And those four factors are just a small portion of the whole.  There is no way to assess how many have been falsely imprisoned through deployment of untenable trial tactics until the American Bar Association holds prosecutors and their supervisors accountable – three upset convictions in Florida’s 18th judicial circuit (Juan Ramos, Wilton Dedge, Bill Dillon) indicate that the number of affected taxpayers will likely be astronomical, as miscreant prosecutors and supervisors repeat their unchecked behaviors relentlessly, engaging in outrageous coverups that are within the Bar’s knowledge.

Quite often, the families of the falsely convicted have expended the whole of their accumulated assets in a futile battle against a serially deck stacked in favor of public corruption.  Those assets were after-tax, and no deductions were allowed for legal expense. Prematurely cashing in tax-sheltered savings likely caused a considerable number of families of incarcerated innocents to incur harsh tax penalties.

It is abundantly clear that the American Bar Association’s and its affiliates intend to continue to unequally serve the public and its members, wantonly shielding members that are prosecutors or prosecutorial supervisors. Although the FBI is mandated to investigate public corruption that affects trial outcomes, they will not do so, nor will they answer correspondence that requests an explanation. Sen.
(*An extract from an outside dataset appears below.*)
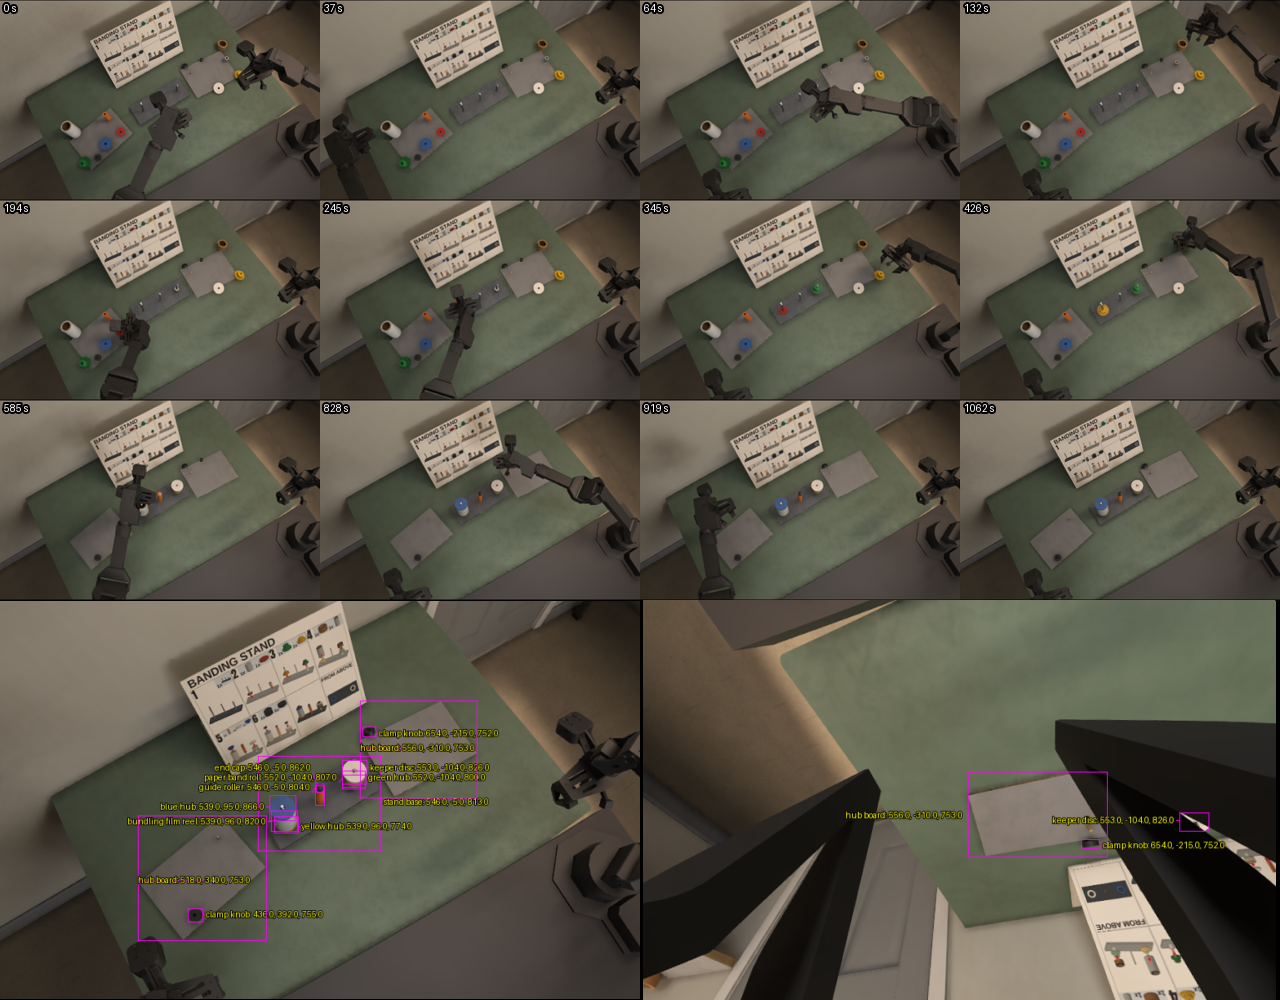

Patrick Leahy, serving on the Senate Judicial Committee providing FBI oversight, found the FBI to be lawless, wasteful, incompetent and derelict in many of their responsibilities under Director Mueller, but did not address the agency’s dereliction in investigating color-of-law trial abuses.  It is therefore clear that until Congress holds the FBI fully accountable and takes it upon themselves to override unconstitutional civil immunities that make justice undeniably unequal, the IRS must not abet the Bar and the FBI in willfully protecting miscreants that deliberately break laws under the guise of delivering justice.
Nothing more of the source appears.